About array names and addresses of arrays in C

Question

I had the following code :

#include<stdio.h>

void main()
{
    int * a;
    int arr[2];
    arr[1] = 213 ;
    arr[0] = 333 ;
    a = &arr ;
    printf("\narr %d",arr);
    printf("\n*arr %d",*arr);
    printf("\n&arr %d",&arr);

    printf("\n%d",a[1]);
}

On running this simple program i get the output as follows :

arr -1079451516
*arr 333
&arr -1079451516
213

Why is it that both arr and &arr give the same result ? I can understand that arr is some memory location and *arr or arr[0] is the value stored at the position, but why is &arr and arr same ?

Answer 1

arr is treated like a constant pointer, it evaluates to the memory address where your integer array is located. The memory location arr evaluates to cannot be changed. It does not make sense to ask for the address of arr, because there is no place in memory where this constant pointer is stored.
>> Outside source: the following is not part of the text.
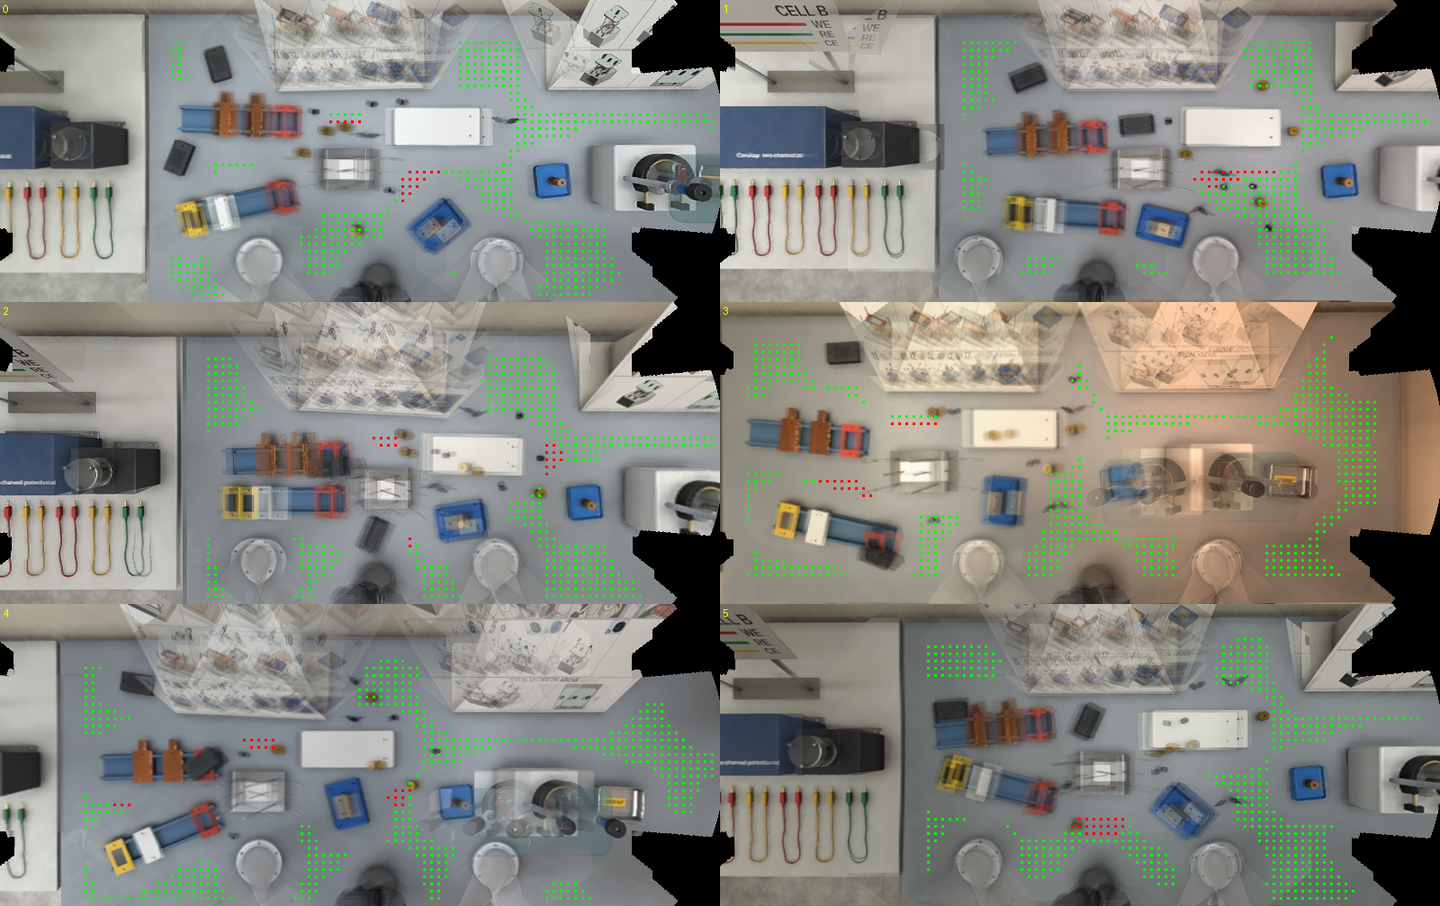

The non-constant pointer that you declared, a, is a location in memory that can hold a pointer (the location of something else in memory, in this case the start of the arr array). Therefore &a will evaluate to a memory address other than -1079451516. The pointer "a" has a memory address allocated for it because you could change a to point to something else, storing that address in the pointer a. arr can never be re-defined in this function so there is no need to store it in memory.

Answer 2

Almost any time you use an expression with array type, it immediately "decays" to a pointer to the first element. arr becomes a pointer with type int*, and this pointer is what's actually passed to printf. &arr is a pointer with type int (*)[2] (pointer to array of two ints). The two pointers have the same address, since they both point at the beginning of the array.

(One notable exception to the array-to-pointer conversion is in a sizeof argument.)

Answer 3

They're the same by definition (i.e. because the language designers chose them to mean the same thing.)